File spoon-archives/list-proposals.archive/list-proposals_2000/list-proposals.0001, message 27


Date: Thu, 20 Jan 2000 21:34:09 +0100
From: Reg Lilly <rlilly-AT-skidmore.edu>
Subject: Re: Long, Long, Long, Post


Well, I'll try again, having accidently dispatched the last one prematurely. ..

"Nathaniel I. Cordova" wrote:
> 
> Dear All:
> 

>     I think it very apropos for a list/forum/BB on issues of subjectivity to
> deal with exactly those kinds of issues. We could have a list to do just
> that, or we could have a list that treats the issue of subjectivity broadly
> enough to encompass challenges to whatever complicity allows it to be in the
> first place, tackling directly those issues you mention. *My preference is
> for the latter.* [A bulletin board system would allow for a forum or more
> dedicated to those concerns, if those issues are seen as truly and vastly in
> opposition to a possible "business as usual" approach of academic treatment
> of subjectivity].
> 
	I think devising a system, format, regime of practices, etcetera, that would be able to be a 'big tent' while providing
some more 'intimate' or 'circumscribable' discursive spaces would be ideal.  I think large lists can be great, but what
I miss is the sort of thing that Shawn, Malgosia, Flannon and others have expressed a desire for, is some manner of
preventing discourse from sloshing around and the general and evanescent level of big-list discourse, and spawning some
for forcussed and intensive, more 'productive' activity.



> 
>     I apologize if I sounded dismissive or flippant. Let me be straight. We
> all are members of lists. We've all experienced the moment in which we see
> posts that are unrelated and just plain out of the focus, thematic area of
> the list. Unless we want a list to discuss the interconnectedness of
> everything, we do need to set boundaries. My example was no good, I saw that
> after I sent it and re-read it. This is what I meant to say:  I believe that
> exchanges on micro-practices that do not relate those practices/experiences
> to larger understandings, that do not stand in dialectical relationship to
> theory (whether pre-existent, or newly formulated) don't help as much for
> the efficacy or usefulness of the list. I don't say that members should not
> post such exchanges as "Yesterday I felt compelled to buy Palmolive liquid
> dishwashing detergent, the jingle in the commercial has been on my head all
> day long, and I felt as if I really needed this product if I want to keep a
> house well." Yes, all well and good, but what is the significance of those
> assertions in relation to the list/forum thematic? So my point was that I'd
> like to see a list that discusses substantively issues of subjectivity. That
> it creates connections and consequences of those practices, and theories,
> and accounts articulated.
> 

	No apology necessary -- I suspected there was more to your thinking on this score, but I wasn't very artful and getting
at it.

>
>     I don't see my response as a cop out.

	Ditto above.

> 
>     We could all go on, but let's not preclude the outcome of what the list
> might prove to be. 

	I admit the delicate balance to strike is between being myopically directed to predetermined results, and an openness
to the chance and accidental.  I think what I want to focus attention on is less the 'mechanics' of setting up a list,
which is really quite easy, and it's technical management, to what one might call the cognitive work that is more
difficult, more fun, and, I think, would mark the project as something more than 'nitch-listing.'

> 
> It
> might be that as I asked Malgosia, the Collective has a vision, stance, or
> goals in mind regarding effecting change they'd like to promote, and that
> further action on the part of the Collective on lists or anything else
> requires filtering through such a vision. If so, I'd like to hear it.

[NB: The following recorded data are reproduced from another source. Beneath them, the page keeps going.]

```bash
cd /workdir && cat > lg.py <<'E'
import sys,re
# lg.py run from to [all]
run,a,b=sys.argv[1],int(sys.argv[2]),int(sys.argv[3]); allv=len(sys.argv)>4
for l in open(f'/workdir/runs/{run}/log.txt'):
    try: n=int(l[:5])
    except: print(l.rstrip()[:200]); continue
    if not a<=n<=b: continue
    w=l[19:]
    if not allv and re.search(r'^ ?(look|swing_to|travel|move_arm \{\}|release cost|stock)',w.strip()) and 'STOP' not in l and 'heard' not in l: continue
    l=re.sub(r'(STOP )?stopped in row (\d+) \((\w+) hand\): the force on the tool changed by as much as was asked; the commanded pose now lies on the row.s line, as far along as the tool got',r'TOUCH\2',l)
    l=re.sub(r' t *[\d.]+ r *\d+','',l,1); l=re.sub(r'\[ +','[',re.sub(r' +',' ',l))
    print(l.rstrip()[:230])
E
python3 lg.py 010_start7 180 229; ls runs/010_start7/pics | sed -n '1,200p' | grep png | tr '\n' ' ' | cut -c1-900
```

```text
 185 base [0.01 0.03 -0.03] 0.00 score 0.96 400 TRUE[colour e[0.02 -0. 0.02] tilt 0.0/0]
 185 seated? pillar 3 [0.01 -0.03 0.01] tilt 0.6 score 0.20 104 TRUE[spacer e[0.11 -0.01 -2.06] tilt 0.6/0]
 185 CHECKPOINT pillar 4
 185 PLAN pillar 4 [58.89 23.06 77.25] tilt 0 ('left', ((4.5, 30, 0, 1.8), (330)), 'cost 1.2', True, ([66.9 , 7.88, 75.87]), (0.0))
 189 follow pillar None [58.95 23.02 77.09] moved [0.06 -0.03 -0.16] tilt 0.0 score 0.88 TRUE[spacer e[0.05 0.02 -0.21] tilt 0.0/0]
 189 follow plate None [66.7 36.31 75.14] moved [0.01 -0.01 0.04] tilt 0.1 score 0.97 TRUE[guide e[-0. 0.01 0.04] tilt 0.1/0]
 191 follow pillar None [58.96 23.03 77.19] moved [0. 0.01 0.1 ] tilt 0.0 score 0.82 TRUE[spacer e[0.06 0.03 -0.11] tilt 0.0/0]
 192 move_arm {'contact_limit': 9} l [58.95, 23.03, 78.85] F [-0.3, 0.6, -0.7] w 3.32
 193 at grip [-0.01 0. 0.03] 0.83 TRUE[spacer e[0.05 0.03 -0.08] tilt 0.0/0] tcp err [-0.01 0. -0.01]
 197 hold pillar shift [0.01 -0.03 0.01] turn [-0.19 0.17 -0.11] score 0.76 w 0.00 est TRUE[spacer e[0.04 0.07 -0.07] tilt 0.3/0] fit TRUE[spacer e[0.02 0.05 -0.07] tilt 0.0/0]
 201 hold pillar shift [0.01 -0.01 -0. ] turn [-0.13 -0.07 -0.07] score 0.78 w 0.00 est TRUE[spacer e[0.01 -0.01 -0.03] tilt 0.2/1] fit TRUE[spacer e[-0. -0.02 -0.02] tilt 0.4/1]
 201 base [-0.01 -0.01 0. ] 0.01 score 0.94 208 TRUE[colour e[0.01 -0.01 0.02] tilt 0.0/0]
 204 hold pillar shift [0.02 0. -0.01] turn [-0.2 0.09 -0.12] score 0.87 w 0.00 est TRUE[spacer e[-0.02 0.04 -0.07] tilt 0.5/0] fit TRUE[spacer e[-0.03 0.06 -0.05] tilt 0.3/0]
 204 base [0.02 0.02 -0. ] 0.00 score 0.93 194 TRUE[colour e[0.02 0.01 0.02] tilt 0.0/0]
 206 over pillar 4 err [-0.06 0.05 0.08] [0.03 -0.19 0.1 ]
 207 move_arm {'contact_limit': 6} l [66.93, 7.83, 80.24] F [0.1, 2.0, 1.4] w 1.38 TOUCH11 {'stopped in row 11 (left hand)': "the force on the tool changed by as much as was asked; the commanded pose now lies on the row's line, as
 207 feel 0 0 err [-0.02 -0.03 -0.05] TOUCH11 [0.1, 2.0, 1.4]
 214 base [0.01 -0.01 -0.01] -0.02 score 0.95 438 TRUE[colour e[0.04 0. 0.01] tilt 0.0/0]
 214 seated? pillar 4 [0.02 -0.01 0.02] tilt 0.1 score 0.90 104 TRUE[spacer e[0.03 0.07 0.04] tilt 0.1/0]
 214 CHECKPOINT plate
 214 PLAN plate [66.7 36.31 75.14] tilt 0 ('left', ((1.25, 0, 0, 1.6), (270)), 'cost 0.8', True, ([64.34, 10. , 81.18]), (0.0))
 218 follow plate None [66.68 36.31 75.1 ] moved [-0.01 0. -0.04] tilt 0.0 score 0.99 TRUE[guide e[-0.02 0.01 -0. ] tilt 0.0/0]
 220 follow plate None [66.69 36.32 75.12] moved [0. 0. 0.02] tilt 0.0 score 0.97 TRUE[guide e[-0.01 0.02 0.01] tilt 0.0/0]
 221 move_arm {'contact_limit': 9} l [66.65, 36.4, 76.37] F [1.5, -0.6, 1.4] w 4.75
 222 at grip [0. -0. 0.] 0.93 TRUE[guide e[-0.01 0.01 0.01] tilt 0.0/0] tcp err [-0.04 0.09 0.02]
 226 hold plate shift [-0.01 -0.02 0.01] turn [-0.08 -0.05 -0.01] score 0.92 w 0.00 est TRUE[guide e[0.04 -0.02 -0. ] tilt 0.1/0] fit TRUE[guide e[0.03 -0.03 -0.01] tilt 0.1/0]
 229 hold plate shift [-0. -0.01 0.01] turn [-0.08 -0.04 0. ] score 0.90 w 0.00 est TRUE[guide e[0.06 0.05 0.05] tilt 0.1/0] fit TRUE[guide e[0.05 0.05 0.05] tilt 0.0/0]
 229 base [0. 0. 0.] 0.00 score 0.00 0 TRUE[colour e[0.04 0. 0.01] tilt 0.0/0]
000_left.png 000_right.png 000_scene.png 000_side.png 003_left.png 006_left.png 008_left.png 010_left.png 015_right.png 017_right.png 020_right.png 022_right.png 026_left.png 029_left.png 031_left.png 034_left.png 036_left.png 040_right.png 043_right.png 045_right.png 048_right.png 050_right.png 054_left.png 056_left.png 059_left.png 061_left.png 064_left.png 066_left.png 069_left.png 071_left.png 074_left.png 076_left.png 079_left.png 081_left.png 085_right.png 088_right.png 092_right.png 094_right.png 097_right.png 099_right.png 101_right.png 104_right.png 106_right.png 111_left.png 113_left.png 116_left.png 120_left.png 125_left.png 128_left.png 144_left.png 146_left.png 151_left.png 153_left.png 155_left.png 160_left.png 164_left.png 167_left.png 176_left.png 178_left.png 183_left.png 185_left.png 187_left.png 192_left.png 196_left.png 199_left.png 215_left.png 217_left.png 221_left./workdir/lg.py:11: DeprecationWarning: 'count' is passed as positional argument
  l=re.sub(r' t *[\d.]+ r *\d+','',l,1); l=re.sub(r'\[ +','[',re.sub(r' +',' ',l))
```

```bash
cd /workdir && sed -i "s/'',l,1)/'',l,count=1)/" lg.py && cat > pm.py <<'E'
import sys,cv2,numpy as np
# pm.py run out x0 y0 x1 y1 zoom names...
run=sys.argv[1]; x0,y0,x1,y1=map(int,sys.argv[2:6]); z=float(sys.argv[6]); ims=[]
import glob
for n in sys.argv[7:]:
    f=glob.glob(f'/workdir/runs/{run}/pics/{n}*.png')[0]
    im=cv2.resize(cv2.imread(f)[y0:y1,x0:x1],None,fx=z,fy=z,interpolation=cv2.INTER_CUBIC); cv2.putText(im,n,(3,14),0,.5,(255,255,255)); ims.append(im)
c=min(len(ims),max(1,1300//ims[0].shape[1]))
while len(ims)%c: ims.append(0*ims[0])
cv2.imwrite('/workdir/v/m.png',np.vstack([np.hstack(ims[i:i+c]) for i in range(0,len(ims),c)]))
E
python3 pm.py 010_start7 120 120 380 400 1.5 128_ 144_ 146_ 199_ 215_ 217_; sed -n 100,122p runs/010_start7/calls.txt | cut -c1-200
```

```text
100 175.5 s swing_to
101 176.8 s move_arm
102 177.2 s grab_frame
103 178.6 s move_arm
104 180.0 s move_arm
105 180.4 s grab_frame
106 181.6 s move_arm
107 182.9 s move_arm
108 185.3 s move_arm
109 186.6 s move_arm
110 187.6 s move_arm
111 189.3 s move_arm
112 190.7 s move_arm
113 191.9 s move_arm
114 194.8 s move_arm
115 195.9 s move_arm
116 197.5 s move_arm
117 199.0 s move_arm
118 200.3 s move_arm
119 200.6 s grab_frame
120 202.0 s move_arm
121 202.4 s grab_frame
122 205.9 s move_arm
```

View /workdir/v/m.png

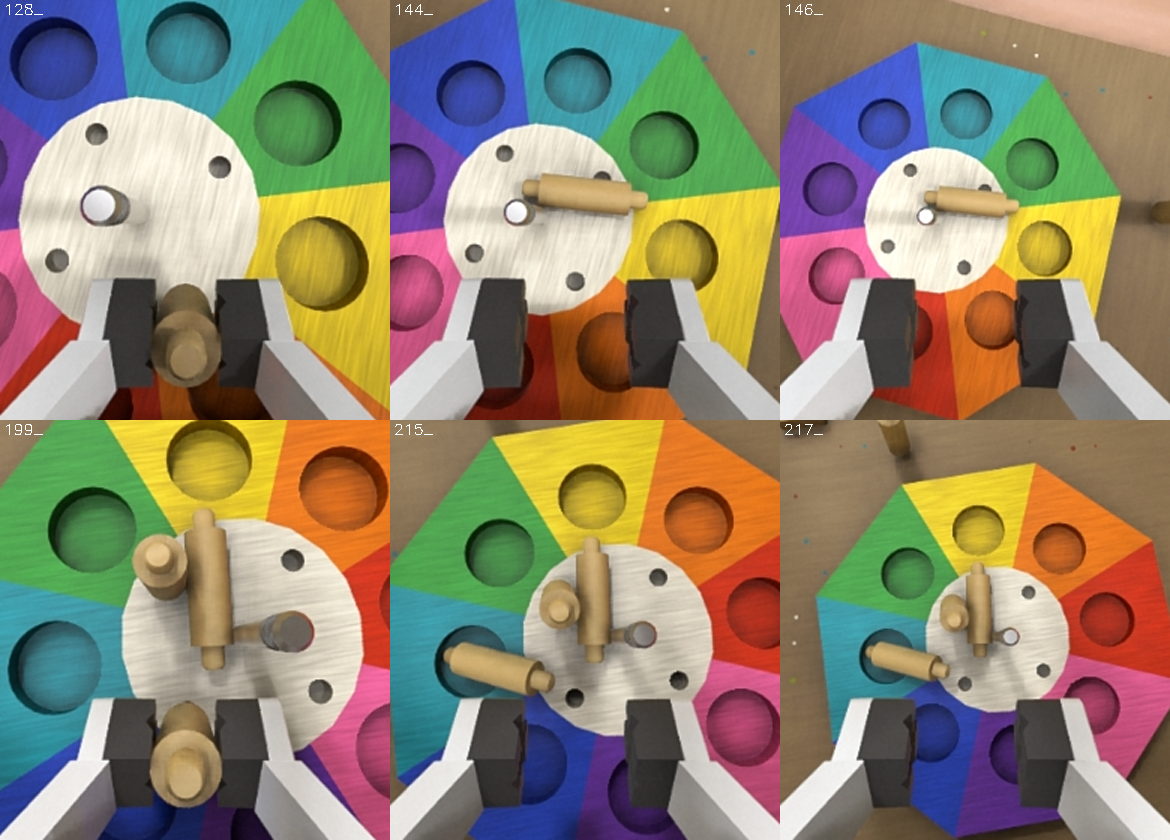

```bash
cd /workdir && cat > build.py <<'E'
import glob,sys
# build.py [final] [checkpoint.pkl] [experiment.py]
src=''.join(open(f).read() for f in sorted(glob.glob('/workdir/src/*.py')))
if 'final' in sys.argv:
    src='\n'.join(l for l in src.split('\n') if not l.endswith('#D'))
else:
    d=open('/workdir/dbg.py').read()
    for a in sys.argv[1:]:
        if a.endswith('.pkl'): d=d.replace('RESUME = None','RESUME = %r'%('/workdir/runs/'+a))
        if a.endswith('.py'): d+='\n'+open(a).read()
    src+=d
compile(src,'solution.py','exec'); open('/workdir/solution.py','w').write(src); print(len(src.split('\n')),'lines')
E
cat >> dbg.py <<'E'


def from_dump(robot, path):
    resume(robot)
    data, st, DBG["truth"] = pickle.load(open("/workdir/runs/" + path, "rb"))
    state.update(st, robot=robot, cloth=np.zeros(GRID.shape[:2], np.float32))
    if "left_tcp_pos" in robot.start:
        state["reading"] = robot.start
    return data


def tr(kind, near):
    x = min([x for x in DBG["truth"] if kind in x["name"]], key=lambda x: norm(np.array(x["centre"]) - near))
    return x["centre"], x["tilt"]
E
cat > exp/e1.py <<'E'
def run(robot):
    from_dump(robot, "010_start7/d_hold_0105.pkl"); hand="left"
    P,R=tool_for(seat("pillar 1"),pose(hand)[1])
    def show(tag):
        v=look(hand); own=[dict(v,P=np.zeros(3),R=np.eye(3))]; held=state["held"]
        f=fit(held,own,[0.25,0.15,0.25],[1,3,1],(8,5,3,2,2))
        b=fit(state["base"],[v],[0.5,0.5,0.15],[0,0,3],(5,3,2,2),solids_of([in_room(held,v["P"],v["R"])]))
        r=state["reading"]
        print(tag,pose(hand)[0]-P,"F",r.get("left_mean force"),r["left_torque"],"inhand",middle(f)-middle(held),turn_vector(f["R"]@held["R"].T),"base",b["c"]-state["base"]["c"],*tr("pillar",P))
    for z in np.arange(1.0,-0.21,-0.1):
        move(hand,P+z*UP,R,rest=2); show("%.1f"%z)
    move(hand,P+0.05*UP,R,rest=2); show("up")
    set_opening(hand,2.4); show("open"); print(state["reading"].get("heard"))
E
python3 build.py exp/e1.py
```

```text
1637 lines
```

	The vision thing is where the action is, or isn't.


> 
>     The same applies to the questions about what and whose knowledge is
> generated, propounded, and shared. etc. I think those questions can and must
> be addressed directly in the list/forum. We must be sure to ask them and
> engage them, and encourage discussion about those issues. They are after all
> integral to the issue of subjectivity.
> 
>     I don't want to leave anyone with the impression that I do not want to
> answer any questions or challenges face on. Perhaps I have misinterpreted
> what has been meant by "effecting" in this instance. 

	No, Nathaniel, you've been more than forthcoming, and I appreciate it.  What may seem like your being keel-hauled, is
more a case of questions and issues that are constantly simmering below the surface and waiting for someone, like you,
to come along and give us, or me, a chance to raise. them.